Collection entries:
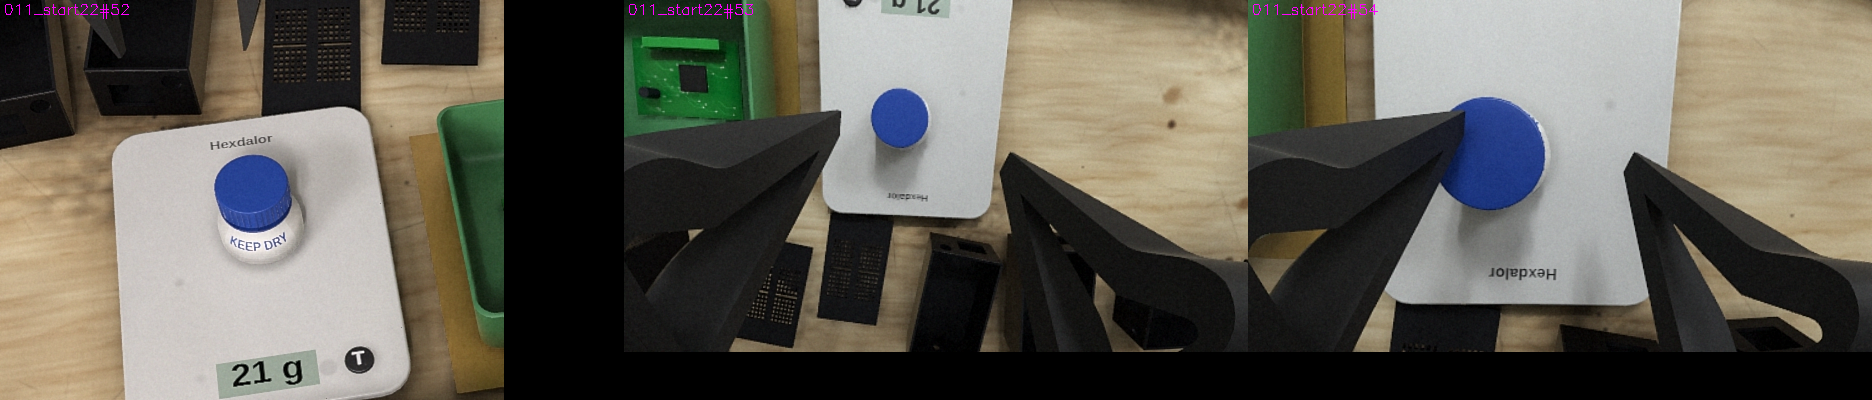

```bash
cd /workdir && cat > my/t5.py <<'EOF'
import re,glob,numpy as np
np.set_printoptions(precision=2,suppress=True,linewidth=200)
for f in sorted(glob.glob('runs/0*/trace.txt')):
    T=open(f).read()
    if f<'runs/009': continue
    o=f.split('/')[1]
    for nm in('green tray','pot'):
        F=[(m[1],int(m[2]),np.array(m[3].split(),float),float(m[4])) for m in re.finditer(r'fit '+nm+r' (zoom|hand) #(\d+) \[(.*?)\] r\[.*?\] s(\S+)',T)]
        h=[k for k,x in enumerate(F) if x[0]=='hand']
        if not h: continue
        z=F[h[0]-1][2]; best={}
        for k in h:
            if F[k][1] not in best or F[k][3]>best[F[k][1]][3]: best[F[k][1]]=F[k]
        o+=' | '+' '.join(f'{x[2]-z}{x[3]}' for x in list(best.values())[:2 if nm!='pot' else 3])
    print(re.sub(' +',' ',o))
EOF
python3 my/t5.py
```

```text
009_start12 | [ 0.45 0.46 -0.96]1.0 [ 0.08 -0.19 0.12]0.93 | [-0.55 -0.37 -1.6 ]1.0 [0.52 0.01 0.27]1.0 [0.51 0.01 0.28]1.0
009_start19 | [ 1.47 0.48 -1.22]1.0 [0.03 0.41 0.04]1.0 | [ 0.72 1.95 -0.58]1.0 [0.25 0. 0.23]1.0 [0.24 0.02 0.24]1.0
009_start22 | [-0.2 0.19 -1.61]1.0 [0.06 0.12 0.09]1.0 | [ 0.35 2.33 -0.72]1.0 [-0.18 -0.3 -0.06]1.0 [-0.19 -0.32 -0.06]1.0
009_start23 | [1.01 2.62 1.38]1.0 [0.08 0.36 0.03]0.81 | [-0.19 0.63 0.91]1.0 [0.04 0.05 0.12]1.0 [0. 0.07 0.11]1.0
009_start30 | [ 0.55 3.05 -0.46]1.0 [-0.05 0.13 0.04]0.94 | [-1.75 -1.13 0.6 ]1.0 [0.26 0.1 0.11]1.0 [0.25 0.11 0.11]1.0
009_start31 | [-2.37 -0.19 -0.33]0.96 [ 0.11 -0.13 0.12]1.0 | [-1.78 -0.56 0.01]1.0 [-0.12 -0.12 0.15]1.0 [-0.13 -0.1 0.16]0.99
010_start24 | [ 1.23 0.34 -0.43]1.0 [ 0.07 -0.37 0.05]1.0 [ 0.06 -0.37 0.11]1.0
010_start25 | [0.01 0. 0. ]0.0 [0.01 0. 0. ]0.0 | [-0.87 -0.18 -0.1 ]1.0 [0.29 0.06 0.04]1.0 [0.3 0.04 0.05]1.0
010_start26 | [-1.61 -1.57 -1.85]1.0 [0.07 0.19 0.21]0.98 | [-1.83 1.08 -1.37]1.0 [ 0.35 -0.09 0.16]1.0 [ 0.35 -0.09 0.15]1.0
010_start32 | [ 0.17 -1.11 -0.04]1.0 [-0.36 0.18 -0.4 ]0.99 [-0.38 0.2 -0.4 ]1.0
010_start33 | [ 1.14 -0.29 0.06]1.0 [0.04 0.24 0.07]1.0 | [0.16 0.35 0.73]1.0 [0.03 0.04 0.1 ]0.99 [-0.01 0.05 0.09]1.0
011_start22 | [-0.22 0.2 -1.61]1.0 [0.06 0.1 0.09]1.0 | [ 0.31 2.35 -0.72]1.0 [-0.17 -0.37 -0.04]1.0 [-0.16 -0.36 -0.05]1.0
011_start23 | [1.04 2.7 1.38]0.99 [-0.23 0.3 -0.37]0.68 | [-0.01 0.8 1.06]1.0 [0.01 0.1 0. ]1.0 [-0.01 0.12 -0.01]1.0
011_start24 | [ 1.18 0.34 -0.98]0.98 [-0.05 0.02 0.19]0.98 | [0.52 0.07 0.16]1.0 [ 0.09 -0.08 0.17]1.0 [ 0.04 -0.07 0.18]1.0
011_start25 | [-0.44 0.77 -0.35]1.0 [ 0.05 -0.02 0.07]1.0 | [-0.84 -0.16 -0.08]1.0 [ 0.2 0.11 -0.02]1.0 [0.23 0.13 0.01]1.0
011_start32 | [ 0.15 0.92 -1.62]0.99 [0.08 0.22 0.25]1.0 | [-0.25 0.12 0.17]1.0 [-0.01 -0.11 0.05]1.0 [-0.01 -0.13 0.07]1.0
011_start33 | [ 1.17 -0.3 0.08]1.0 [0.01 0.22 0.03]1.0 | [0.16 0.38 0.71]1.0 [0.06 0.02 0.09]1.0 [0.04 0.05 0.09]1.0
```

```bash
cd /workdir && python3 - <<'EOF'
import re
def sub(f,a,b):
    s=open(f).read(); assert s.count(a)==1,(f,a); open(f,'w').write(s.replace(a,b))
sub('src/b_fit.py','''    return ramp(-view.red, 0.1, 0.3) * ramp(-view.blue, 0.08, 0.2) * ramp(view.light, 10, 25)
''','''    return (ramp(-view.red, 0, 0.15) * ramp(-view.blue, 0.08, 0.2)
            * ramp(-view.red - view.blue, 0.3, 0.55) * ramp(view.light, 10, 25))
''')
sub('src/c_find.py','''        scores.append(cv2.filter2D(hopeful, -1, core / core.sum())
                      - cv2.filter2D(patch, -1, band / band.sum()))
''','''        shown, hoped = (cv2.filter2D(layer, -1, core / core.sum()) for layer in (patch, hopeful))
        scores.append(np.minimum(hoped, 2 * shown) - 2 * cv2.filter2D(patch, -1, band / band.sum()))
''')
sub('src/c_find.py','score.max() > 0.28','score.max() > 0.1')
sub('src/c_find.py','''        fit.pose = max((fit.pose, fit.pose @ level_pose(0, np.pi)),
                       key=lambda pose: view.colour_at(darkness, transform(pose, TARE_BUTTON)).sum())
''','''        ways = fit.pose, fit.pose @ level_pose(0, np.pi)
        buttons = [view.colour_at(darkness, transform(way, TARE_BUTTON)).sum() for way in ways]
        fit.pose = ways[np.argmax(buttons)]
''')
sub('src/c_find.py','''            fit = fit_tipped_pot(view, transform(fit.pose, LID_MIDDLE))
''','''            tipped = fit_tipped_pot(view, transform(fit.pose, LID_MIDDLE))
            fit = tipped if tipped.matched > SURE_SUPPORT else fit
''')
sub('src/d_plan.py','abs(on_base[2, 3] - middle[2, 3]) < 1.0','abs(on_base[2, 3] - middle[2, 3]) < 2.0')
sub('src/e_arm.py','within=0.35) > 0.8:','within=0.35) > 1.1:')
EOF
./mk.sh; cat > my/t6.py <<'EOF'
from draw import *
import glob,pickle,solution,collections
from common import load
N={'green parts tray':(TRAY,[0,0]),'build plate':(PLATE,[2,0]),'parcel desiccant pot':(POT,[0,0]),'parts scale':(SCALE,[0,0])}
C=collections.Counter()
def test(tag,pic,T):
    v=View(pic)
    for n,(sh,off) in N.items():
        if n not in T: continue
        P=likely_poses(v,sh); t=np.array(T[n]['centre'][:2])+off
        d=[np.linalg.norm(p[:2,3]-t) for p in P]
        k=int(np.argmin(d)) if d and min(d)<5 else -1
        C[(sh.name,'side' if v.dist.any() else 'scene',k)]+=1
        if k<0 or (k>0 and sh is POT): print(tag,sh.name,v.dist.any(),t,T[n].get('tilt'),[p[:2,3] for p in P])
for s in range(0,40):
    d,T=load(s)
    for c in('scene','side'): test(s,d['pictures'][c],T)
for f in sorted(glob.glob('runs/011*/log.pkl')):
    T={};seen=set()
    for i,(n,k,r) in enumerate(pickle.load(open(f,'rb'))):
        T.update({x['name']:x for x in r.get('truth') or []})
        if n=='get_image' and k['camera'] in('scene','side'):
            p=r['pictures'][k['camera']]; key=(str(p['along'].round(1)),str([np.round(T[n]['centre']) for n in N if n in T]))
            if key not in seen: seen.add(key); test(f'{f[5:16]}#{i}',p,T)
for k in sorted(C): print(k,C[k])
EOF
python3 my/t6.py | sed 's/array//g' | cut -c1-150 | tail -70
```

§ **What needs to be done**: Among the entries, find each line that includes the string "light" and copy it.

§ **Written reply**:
sub('src/b_fit.py','''    return ramp(-view.red, 0.1, 0.3) * ramp(-view.blue, 0.08, 0.2) * ramp(view.light, 10, 25)
            * ramp(-view.red - view.blue, 0.3, 0.55) * ramp(view.light, 10, 25))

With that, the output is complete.